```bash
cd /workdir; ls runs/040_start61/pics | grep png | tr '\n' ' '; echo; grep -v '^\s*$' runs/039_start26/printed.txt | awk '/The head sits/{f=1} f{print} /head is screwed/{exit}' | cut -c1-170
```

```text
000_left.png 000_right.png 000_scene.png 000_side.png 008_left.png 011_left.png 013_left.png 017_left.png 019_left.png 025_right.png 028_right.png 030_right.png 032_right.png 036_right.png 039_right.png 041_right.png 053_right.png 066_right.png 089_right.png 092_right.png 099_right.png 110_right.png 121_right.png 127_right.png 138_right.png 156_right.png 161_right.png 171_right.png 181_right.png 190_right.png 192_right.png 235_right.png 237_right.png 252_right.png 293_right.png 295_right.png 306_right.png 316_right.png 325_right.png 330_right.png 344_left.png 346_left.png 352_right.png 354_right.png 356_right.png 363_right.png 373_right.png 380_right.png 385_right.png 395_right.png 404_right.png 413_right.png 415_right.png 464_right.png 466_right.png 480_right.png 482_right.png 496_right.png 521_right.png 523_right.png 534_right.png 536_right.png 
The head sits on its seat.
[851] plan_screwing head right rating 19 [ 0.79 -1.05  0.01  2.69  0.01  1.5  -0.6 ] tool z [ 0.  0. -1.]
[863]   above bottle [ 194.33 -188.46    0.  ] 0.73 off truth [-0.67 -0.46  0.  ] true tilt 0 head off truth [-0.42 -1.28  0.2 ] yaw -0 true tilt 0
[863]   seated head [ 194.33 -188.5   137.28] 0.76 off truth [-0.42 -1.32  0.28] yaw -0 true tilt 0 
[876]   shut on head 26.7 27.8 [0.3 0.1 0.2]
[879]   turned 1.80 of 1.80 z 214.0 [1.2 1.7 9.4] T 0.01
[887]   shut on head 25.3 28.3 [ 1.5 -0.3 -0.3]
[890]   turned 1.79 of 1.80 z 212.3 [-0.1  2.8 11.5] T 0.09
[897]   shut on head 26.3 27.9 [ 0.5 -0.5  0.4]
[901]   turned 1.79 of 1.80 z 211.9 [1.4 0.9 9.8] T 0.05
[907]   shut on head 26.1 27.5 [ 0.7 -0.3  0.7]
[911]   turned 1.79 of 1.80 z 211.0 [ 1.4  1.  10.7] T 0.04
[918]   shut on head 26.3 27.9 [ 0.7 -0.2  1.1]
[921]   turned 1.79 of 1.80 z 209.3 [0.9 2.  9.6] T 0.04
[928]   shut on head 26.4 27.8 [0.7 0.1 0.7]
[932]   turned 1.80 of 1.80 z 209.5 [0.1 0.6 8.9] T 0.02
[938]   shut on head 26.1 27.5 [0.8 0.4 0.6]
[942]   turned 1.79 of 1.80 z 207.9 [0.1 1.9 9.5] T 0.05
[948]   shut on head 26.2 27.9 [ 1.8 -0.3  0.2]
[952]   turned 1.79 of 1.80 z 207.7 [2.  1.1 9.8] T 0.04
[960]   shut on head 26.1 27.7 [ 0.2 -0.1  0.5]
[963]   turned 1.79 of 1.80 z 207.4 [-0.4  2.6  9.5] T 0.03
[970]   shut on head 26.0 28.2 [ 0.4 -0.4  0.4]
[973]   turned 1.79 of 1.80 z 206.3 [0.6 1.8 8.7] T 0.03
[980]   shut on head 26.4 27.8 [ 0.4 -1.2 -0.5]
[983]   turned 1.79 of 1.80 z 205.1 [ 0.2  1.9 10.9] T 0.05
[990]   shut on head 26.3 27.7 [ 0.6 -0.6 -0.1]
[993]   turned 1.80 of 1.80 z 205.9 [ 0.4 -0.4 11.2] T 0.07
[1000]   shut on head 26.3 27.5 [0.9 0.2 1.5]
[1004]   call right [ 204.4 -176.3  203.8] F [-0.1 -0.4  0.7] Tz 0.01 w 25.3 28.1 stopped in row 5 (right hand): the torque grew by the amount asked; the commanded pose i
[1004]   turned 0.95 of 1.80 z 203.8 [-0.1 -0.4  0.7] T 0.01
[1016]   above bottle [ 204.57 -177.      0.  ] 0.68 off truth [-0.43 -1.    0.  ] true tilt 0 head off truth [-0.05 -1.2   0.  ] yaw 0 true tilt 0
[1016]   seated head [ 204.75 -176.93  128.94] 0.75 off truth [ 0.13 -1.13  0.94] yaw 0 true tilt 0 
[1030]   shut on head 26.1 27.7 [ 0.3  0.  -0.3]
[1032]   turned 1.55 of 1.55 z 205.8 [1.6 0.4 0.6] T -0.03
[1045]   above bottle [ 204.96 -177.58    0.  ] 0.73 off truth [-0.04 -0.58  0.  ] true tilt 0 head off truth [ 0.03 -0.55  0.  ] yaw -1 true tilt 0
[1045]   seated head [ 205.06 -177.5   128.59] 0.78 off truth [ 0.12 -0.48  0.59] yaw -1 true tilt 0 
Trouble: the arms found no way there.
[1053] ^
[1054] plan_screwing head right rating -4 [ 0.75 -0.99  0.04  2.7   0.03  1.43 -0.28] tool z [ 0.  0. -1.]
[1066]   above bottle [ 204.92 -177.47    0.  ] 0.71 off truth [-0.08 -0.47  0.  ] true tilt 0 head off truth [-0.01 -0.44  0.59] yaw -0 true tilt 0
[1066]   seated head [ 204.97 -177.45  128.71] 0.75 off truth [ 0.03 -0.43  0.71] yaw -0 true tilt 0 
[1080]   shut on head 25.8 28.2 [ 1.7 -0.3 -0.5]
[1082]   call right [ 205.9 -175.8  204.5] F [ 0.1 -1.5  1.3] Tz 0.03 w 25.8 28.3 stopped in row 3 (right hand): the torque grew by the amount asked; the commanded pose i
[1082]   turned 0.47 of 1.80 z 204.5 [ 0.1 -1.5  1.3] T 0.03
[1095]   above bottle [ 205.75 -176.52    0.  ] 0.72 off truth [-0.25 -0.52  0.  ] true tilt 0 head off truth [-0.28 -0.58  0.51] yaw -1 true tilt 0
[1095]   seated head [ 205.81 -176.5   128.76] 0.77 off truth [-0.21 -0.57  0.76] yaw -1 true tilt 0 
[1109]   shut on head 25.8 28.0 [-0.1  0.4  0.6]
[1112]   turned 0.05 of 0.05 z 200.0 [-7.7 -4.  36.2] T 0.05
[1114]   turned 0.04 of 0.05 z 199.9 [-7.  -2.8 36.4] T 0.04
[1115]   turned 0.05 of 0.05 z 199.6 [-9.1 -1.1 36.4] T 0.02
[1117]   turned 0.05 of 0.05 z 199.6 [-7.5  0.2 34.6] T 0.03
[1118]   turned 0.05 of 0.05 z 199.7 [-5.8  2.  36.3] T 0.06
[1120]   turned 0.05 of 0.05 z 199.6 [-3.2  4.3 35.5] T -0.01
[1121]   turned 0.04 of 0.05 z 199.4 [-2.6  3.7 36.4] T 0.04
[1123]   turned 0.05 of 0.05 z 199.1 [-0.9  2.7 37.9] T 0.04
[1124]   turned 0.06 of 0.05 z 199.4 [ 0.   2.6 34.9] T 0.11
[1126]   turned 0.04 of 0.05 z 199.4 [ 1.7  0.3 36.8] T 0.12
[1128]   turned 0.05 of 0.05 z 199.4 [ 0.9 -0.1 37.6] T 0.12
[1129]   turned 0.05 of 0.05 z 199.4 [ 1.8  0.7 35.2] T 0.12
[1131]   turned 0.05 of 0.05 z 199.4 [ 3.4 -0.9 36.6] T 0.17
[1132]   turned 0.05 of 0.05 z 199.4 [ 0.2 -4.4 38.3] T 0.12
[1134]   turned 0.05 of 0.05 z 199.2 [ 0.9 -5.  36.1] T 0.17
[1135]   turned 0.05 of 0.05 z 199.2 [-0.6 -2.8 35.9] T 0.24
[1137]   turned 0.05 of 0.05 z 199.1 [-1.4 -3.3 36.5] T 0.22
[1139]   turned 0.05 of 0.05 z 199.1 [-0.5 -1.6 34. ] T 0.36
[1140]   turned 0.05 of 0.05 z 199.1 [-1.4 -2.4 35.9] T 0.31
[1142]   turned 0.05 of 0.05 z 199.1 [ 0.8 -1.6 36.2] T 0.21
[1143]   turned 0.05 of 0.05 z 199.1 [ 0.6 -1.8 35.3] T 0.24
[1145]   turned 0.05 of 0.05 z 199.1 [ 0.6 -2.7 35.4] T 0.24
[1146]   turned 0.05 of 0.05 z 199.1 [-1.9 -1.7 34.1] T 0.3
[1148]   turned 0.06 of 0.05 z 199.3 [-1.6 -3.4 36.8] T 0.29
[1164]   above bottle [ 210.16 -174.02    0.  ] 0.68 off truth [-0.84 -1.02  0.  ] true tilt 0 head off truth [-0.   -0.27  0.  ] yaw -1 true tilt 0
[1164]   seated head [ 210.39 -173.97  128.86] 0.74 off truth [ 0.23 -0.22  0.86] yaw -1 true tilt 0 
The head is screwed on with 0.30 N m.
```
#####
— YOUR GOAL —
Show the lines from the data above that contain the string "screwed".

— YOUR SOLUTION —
cd /workdir; ls runs/040_start61/pics | grep png | tr '\n' ' '; echo; grep -v '^\s*$' runs/039_start26/printed.txt | awk '/The head sits/{f=1} f{print} /head is screwed/{exit}' | cut -c1-170
The head is screwed on with 0.30 N m.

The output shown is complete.